In the process, Kelso discovered the impediments to broad-based ownership--the incidental clauses and the corporate fine print that supports the wealthy few. He found what really shapes our political and economic destiny even beyond the Constitution are methods of bookkeeping and rules of lending that enable those with money to borrow more while the have-nots are blocked from getting ahead. These rules and methods, the Kelsos say, must be altered or eliminated before wealth can be spread. Partly thanks to them, an estimated 8,000 companies now offer some form of equity and profit sharing, through ESOPs, CSOPs, ICOPs, COMCOPs, PUBCORPs or other variations.
Have these actual ESOPs lived up to the great expectations the Kelsos attach to them? The second book listed above attempts to address this issue, but suffers from having been written by a gaggle of academic grant-gobblers, who’ve done their best to make the ESOPs sound as boring as possible.
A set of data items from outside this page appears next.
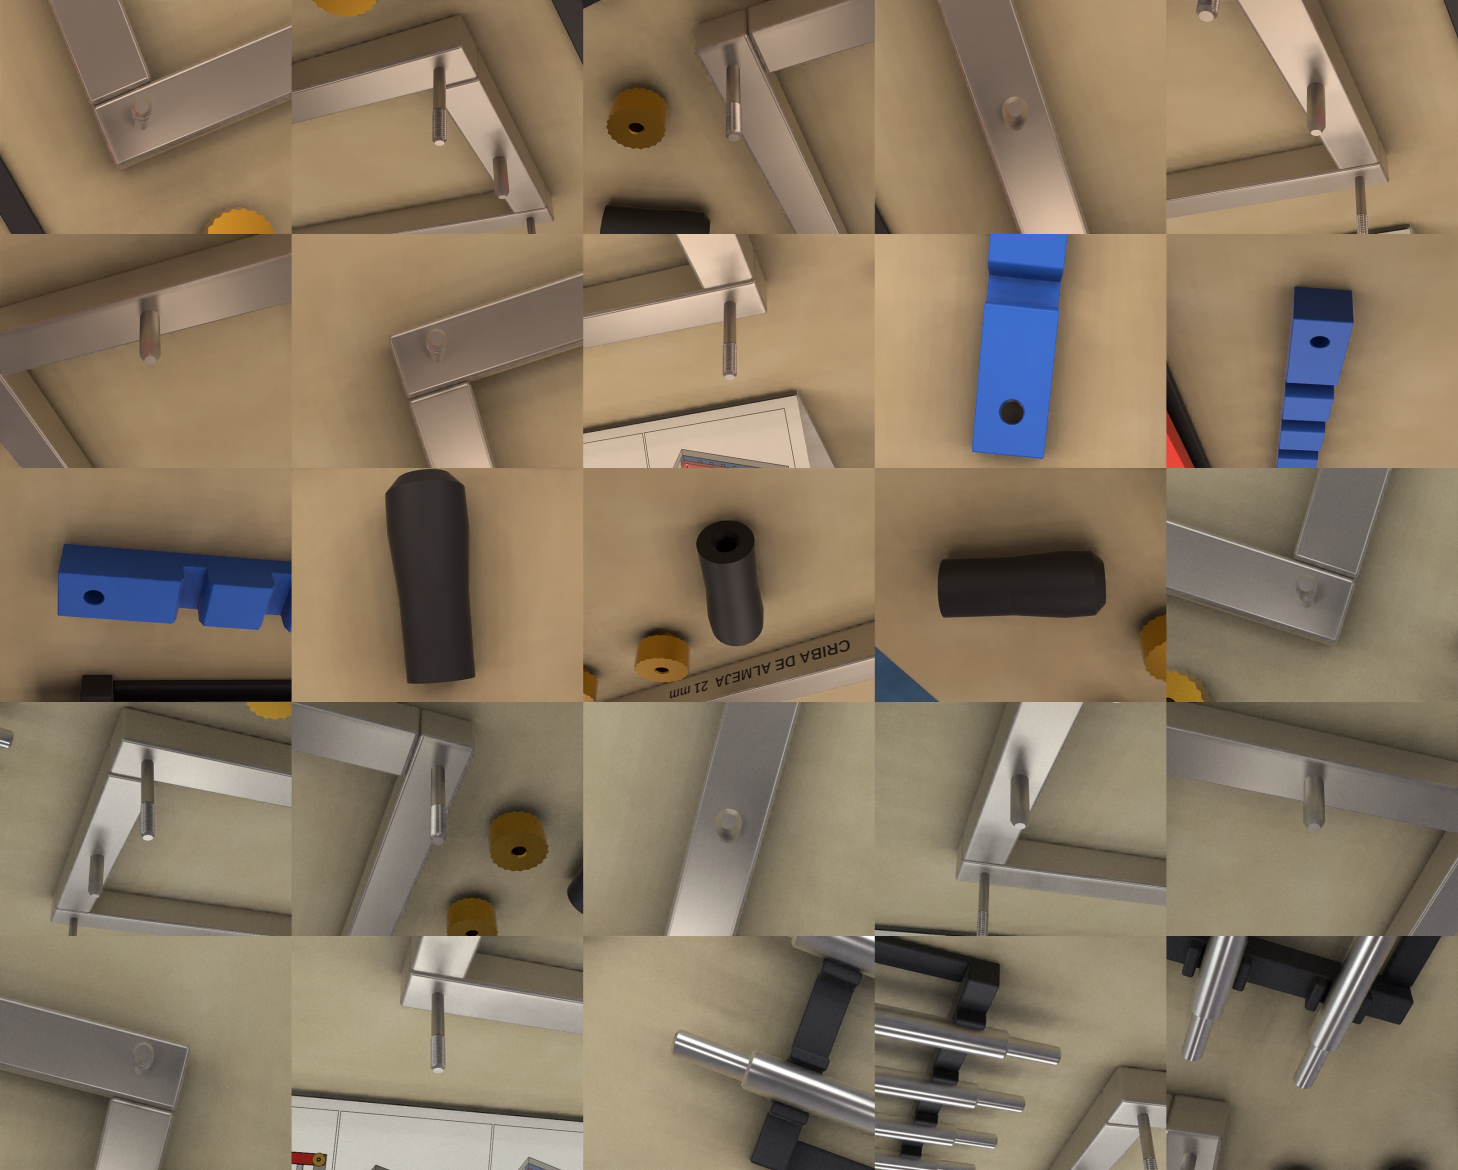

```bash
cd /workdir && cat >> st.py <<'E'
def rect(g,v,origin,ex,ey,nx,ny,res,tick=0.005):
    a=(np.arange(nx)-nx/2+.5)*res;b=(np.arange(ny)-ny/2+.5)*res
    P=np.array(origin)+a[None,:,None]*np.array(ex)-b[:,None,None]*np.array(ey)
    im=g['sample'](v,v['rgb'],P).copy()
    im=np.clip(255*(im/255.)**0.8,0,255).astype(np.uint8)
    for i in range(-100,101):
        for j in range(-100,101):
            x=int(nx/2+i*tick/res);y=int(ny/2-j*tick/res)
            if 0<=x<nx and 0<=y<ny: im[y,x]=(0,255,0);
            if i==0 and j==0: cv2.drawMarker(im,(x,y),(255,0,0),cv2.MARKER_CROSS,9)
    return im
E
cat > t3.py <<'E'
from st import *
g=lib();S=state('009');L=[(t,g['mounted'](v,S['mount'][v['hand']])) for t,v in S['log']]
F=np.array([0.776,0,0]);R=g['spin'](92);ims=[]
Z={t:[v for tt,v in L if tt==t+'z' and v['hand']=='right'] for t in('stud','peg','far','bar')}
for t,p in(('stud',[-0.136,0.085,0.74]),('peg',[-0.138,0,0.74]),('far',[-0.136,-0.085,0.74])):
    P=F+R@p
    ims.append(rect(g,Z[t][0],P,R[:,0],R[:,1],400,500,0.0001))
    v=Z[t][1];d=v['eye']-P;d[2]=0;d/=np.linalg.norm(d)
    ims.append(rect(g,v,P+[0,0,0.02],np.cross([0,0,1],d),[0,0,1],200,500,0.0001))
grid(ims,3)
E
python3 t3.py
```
The case studies of “Taking Stock” create more questions than they answer, especially at a time when so many companies are restructuring, splitting their stock, and/or going bankrupt. Haven’t we already become a nation of shareholders, with more people owning stocks than ever before? What good has it done for the economy? What difference could it make whether 30,000 Ford employees or 30 Ford relatives own that company, unless the 30,000 spend more money at Sears than the 30 would have spent at Tiffany’s? And if all these new owners spend their dividends, etc., aren’t they diminishing their wealth? Won’t that start the whole morbid process all over again? Under the guise of employee ownership, haven’t we seen too many recent examples of companies trying to substitute worthless paper for wages, in a sort of cynical ESOPian let-them-eat-stock?
Moreover, does it really help corporate output, as ESOPians contend, if employees have a stake in things? If labor is worthless in the first place, then who cares? A friend of mine who works in an ESOP shop tells me the only obvious change is that workers who used to stare at the ceiling now call their brokers several times a day to find out what their shares are worth.
The third book listed above is a grim reminder of what the ESOPs are up against. “Who Owns the Corporation?” is not a book, really, but a sort of term paper sponsored by the Twentieth-Century Fund. The author, Edward Jay Epstein, once famous for doubting in print that a lone assassin killed President Kennedy, here argues that shareholder democracy is also a myth. Against the cheery assumption that broad-based corporate ownership leads to something good, Epstein shows how it may create the entrenched, self-serving, and unresponsive managements we often see today. He describes how one-share, one-vote is a fiction, how managers once beholden to powerful family interests now operate companies more or less by and for themselves. Unless something is done about this, Epstein predicts the corporate bureaucrats will move us closer and closer to a dreaded form of socialism the Kelsos would oppose, and nothing like the great Golconda of ESOPs.
But give the Kelsos a break. There’s hasn’t been enough sharing of the wealth to have made much difference yet. They aren’t looking for this to end at 8,000 companies but at hundreds of thousands. They see an entire nation not of laborers but of investors, living off capital, sharing in the spoils of technology, playing golf, taking long vacations, waiting by the mailbox for dividend checks, getting and spending with glee. I don’t know if it will ever happen, but I hope it does, and the Kelsos’ argument deserves a full and careful hearing. It’s a lot more realistic than trying to out-sweat the Koreans or outwork the Japanese. Putting it another way: “If you can’t fight ‘em, then own a share of ‘em.”